Abstract

• Efficient Runge–Kutta integrator with tangential prediction for index-1 DAE. • Control parameterized piecewise-constantly with tunable switching time instants. • Optimal control solution with an integration accuracy guarantee. • Sequential method implemented by embedding this integrator in Ipopt. • Numerical experiments for the optimal control of a Delta robot. Efficient and reliable integrators are indispensable for the design of sequential solvers for optimal control problems involving continuous dynamics, especially for real-time applications. In this paper, optimal control problems for systems represented by index-1 differential-algebraic equations are investigated.
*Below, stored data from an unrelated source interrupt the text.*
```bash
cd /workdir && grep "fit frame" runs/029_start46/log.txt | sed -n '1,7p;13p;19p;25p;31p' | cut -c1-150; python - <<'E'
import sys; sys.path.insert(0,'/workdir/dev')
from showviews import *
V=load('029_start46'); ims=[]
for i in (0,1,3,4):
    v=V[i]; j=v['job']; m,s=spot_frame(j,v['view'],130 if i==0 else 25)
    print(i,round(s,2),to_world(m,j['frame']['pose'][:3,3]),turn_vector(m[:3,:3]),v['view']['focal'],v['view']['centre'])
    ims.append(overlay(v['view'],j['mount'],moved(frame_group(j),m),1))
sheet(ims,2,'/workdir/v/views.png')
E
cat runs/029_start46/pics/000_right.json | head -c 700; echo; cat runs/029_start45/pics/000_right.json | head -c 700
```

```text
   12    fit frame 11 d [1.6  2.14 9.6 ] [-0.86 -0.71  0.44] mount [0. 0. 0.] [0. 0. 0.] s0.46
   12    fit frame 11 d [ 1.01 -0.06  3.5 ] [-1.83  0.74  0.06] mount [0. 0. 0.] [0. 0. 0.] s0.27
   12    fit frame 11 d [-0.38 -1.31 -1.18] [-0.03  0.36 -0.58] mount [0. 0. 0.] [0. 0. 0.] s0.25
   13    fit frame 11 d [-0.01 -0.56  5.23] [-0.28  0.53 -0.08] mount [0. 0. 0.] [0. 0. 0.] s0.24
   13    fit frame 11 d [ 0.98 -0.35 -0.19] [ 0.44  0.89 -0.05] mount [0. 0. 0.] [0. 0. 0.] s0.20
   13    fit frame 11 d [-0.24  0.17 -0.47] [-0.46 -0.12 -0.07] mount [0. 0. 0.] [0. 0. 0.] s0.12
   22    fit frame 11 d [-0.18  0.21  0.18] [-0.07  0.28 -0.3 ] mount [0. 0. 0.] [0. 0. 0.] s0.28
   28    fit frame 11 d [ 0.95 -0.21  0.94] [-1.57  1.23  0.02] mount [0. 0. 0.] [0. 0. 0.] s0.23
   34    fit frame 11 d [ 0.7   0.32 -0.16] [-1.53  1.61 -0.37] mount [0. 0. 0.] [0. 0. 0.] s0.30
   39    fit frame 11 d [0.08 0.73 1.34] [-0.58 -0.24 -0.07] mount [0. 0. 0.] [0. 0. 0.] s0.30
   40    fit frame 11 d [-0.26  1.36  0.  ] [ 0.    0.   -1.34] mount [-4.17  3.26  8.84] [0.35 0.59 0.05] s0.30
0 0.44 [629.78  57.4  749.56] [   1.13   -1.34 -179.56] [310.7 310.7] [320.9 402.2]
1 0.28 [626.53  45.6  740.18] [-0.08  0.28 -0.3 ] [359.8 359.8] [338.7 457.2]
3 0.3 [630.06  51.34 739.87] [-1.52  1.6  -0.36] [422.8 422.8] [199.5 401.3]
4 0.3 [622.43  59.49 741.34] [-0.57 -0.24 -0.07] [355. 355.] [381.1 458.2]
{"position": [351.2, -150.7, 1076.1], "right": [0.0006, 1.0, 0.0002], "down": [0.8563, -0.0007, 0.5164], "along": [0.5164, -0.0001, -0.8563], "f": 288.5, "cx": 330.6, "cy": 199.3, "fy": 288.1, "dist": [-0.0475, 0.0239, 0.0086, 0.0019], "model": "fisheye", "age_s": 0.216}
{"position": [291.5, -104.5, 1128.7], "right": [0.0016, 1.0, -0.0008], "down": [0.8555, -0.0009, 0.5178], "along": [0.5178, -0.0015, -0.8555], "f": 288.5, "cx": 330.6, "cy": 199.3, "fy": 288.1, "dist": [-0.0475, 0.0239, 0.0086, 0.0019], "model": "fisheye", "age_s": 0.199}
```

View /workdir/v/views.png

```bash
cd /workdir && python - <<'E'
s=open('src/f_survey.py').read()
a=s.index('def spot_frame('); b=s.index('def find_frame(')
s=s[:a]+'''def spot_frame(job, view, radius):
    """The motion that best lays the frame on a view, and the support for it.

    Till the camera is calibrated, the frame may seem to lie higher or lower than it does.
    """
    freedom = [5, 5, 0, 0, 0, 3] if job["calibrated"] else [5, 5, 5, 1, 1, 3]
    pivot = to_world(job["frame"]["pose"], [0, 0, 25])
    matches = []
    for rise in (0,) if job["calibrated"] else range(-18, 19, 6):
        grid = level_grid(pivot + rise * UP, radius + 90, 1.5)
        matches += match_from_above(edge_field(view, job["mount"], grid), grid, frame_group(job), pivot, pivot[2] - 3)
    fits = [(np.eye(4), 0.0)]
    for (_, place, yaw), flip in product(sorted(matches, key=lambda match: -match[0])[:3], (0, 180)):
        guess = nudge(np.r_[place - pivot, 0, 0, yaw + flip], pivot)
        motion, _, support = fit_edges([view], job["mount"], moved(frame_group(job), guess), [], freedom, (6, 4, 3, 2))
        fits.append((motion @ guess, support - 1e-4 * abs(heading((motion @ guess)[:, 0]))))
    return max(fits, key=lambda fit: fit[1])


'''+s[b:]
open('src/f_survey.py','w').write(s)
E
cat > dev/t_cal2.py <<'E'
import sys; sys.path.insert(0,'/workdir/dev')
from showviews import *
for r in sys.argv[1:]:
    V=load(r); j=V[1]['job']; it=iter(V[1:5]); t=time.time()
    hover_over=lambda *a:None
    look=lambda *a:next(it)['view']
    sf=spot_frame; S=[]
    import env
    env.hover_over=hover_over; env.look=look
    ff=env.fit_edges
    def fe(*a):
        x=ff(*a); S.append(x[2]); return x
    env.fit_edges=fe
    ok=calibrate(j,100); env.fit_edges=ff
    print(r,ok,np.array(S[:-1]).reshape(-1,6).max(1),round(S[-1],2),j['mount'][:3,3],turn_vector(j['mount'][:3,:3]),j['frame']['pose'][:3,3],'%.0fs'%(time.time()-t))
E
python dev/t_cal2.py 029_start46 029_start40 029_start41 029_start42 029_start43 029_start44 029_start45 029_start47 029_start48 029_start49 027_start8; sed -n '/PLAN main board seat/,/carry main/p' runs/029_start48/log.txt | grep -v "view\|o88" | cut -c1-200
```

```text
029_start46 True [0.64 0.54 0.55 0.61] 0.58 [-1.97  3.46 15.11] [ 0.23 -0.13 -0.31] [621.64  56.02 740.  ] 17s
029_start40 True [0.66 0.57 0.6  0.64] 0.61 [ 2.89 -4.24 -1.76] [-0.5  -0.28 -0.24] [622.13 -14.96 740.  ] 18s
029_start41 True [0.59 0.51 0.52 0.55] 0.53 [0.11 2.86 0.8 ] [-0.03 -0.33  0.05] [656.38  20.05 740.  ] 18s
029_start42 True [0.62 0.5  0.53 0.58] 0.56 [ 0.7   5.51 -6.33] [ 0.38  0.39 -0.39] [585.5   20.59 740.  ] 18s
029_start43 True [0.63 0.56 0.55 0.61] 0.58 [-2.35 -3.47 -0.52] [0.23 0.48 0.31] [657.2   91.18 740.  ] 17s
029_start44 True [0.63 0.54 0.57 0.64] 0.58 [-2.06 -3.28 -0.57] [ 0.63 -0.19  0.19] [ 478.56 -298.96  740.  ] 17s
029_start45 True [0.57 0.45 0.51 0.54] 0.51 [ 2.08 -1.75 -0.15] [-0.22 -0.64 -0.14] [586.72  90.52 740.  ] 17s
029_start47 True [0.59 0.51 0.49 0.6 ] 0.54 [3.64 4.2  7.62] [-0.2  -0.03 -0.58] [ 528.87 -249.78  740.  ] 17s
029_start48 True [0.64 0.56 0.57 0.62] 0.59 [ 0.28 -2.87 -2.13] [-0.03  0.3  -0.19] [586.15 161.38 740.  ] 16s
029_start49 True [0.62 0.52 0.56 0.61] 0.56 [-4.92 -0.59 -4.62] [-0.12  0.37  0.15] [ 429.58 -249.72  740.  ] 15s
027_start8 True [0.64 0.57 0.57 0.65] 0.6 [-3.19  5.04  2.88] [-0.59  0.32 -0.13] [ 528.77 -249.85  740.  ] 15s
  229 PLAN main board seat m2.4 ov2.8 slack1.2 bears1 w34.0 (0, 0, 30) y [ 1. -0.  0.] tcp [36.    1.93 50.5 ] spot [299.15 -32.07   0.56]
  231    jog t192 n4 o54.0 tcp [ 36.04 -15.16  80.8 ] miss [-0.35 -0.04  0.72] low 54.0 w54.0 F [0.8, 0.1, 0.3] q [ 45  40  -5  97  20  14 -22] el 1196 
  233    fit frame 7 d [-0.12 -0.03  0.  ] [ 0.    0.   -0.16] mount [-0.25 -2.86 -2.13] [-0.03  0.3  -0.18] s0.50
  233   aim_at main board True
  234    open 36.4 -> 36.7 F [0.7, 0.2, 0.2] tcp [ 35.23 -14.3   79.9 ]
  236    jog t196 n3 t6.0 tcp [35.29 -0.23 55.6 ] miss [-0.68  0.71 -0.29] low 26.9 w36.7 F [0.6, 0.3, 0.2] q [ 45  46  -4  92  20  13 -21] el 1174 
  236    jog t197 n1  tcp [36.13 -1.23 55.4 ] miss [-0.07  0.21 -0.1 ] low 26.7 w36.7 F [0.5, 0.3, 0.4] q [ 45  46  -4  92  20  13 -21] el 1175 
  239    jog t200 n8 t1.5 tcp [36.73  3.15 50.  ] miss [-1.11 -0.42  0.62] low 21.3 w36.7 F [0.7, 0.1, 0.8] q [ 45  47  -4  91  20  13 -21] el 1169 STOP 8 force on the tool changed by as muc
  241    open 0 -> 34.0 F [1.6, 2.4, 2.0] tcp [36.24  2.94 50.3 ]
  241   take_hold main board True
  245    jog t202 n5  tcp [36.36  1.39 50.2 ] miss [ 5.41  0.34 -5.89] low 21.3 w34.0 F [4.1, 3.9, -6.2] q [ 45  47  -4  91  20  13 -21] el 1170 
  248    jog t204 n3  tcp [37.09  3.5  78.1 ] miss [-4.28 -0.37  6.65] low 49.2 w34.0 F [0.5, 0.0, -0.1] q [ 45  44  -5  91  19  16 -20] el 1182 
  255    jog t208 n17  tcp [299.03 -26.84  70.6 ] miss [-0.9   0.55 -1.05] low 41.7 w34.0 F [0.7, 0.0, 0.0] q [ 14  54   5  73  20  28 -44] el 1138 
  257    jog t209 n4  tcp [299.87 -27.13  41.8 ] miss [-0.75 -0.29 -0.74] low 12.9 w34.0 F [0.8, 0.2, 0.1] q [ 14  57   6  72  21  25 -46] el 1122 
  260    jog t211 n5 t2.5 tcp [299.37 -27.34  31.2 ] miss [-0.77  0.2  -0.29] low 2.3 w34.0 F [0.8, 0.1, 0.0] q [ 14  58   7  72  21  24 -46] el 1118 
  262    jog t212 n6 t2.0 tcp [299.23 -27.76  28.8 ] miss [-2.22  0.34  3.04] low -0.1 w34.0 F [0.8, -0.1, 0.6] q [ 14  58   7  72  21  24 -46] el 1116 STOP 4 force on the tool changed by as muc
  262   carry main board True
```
On the basis of a time-scaling transformation, the control is parameterized as a piecewise constant function with variable heights and switching time instants. Compared with control parameterization with fixed time grids, the flexibility of adjusting switching time instants increases the chance of finding the optimal solution. Furthermore, error constraints are introduced in the optimization procedure such that the optimal control obtained has a guarantee of integration accuracy. For the derived approximate nonlinear programming problem, a function evaluation and forward sensitivity propagation algorithm is proposed with an embedded implicit Runge–Kutta integrator, which executes one Newton iteration in the limit by employing a predictor-corrector strategy. This algorithm is combined with a nonlinear programming solver Ipopt to construct the optimal control solver. Numerical experiments for the solution of the optimal control problem for a Delta robot demonstrate that the computational speed of this solver is increased by a factor of 0.5–2 when compared with the same solver without the predictor-corrector strategy, and increased by a factor of 20–40 when compared with solver embedding IDAS , the Implicit Differential-Algebraic solver with Sensitivity capabilities developed by Lawrence Livermore National Laboratory. Meanwhile, the accuracy loss compared with the one using IDAS is small and admissible.